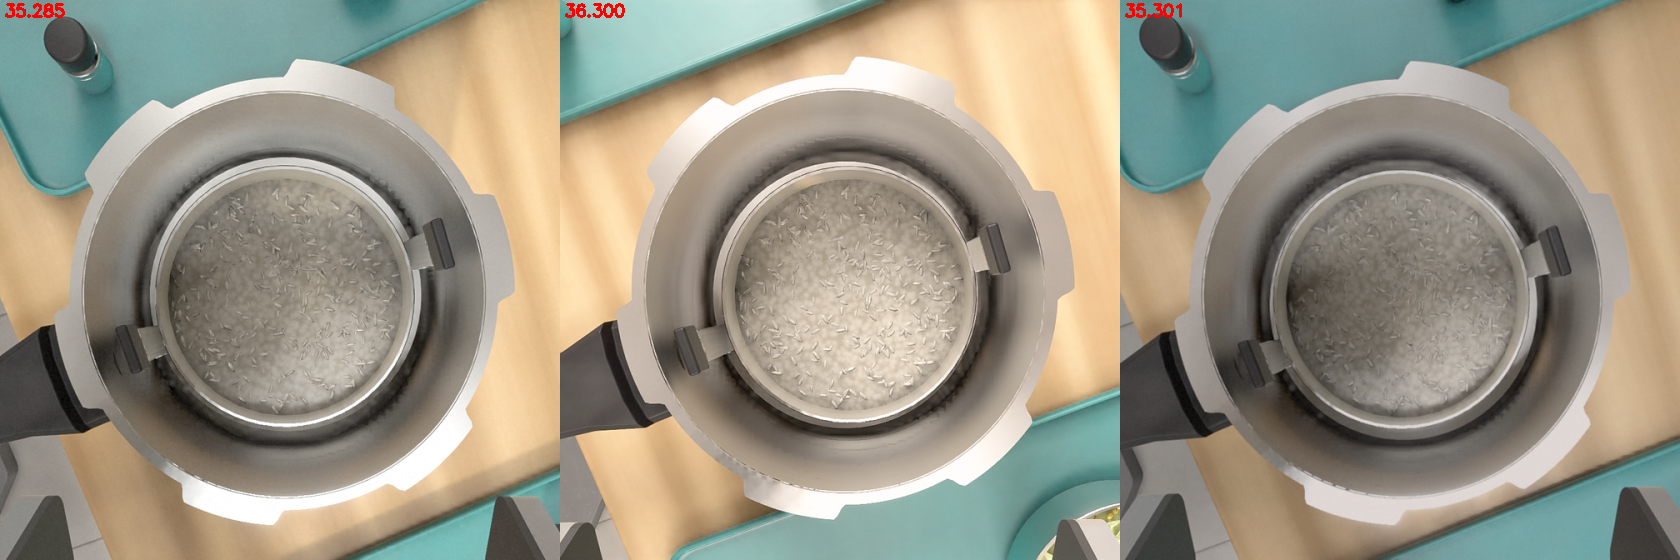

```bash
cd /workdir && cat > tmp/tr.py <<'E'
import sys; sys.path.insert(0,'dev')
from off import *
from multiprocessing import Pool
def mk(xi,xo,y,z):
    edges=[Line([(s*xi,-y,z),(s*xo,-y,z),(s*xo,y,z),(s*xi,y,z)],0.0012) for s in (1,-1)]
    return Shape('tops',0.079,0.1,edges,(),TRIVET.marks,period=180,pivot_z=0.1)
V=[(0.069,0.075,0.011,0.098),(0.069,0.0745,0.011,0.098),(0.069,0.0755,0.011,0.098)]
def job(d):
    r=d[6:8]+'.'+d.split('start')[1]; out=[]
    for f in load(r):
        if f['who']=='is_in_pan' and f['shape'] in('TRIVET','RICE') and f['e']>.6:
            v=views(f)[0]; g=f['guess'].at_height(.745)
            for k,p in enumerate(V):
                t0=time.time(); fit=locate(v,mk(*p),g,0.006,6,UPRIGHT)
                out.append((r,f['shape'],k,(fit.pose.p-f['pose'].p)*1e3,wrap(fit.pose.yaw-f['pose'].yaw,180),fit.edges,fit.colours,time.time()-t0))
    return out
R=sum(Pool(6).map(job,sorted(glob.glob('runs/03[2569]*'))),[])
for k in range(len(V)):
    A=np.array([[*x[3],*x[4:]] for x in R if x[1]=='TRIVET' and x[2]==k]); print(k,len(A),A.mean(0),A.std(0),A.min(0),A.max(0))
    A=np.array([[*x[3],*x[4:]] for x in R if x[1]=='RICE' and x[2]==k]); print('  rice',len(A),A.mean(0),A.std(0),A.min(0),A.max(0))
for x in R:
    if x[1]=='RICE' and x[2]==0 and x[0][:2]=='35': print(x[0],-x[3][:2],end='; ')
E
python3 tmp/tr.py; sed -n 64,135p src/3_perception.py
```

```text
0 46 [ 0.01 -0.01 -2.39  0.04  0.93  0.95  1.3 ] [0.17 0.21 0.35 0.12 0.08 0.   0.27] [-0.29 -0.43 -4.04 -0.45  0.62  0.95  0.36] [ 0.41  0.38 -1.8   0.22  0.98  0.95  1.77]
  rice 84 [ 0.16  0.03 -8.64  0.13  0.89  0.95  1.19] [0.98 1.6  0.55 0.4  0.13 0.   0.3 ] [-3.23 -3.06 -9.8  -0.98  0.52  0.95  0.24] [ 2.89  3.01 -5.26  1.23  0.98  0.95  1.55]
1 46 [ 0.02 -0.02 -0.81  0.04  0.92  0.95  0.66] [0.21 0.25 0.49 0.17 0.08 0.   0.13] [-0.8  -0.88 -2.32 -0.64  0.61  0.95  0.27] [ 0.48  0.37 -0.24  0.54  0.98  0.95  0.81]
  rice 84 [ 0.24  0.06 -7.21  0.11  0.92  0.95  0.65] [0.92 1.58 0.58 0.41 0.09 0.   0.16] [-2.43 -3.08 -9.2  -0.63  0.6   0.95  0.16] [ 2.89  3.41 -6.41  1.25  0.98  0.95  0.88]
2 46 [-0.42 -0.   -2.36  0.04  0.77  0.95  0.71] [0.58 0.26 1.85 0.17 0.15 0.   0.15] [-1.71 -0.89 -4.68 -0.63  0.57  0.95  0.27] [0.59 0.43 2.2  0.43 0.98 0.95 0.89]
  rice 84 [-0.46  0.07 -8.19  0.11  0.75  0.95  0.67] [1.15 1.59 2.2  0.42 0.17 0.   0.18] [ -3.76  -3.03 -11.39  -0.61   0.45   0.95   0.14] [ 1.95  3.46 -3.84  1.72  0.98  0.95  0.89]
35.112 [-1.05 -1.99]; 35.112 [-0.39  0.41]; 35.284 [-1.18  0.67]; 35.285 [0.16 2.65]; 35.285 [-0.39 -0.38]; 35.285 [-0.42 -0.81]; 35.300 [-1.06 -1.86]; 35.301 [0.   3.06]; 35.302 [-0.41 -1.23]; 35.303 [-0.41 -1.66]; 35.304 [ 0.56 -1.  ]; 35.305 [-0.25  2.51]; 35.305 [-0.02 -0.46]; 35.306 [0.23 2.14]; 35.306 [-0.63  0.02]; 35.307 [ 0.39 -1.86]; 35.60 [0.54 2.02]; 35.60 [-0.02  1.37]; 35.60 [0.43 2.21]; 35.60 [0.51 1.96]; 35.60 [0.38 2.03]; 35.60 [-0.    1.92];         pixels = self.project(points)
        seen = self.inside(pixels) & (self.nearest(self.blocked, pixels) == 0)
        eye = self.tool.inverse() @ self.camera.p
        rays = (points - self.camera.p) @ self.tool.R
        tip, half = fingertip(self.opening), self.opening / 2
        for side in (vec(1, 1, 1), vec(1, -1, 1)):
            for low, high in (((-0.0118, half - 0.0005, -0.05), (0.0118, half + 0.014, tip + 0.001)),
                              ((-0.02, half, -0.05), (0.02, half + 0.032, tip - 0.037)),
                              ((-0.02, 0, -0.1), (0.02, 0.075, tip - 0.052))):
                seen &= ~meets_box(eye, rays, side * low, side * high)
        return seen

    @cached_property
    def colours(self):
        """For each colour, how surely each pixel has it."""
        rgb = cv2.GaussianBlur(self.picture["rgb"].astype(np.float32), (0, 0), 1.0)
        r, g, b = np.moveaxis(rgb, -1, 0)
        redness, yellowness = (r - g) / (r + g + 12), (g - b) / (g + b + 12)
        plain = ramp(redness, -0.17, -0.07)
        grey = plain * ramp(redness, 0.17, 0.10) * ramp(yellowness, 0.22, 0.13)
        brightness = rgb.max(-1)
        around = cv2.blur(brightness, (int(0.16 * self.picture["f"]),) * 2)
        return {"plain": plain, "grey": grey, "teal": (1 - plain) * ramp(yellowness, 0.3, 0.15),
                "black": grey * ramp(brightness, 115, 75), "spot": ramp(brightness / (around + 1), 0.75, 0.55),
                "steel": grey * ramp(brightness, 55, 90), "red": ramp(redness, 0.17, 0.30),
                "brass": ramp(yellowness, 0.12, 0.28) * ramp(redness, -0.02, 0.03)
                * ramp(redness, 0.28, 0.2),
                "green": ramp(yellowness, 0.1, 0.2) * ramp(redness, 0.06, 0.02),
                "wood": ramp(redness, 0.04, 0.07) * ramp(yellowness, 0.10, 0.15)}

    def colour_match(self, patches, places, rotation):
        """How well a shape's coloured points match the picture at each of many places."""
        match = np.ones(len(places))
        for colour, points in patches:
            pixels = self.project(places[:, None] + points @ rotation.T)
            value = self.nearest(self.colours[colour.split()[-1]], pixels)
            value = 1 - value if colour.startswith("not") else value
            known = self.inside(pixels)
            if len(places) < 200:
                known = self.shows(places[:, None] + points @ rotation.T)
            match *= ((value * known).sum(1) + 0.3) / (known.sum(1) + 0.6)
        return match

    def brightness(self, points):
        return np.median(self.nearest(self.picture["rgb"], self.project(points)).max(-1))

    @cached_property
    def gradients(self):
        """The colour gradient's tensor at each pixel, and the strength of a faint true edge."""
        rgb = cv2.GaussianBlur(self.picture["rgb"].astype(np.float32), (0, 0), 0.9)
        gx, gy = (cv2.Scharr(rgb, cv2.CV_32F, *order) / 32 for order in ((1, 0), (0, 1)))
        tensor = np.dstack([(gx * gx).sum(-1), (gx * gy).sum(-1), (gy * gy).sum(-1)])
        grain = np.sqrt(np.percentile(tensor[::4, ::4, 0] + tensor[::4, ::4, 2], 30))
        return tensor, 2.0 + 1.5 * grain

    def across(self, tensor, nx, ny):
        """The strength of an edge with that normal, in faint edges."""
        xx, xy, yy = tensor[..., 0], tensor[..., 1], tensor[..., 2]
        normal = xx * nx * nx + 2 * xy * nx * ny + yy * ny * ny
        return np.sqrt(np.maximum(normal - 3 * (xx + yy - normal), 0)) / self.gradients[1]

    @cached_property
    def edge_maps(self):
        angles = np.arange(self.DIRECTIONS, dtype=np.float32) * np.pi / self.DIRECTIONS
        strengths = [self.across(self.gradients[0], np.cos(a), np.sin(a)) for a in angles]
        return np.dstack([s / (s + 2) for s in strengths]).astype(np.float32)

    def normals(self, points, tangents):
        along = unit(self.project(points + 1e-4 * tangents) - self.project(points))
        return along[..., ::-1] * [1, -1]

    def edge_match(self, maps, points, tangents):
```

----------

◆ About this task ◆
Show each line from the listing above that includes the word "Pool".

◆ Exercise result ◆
from multiprocessing import Pool
R=sum(Pool(6).map(job,sorted(glob.glob('runs/03[2569]*'))),[])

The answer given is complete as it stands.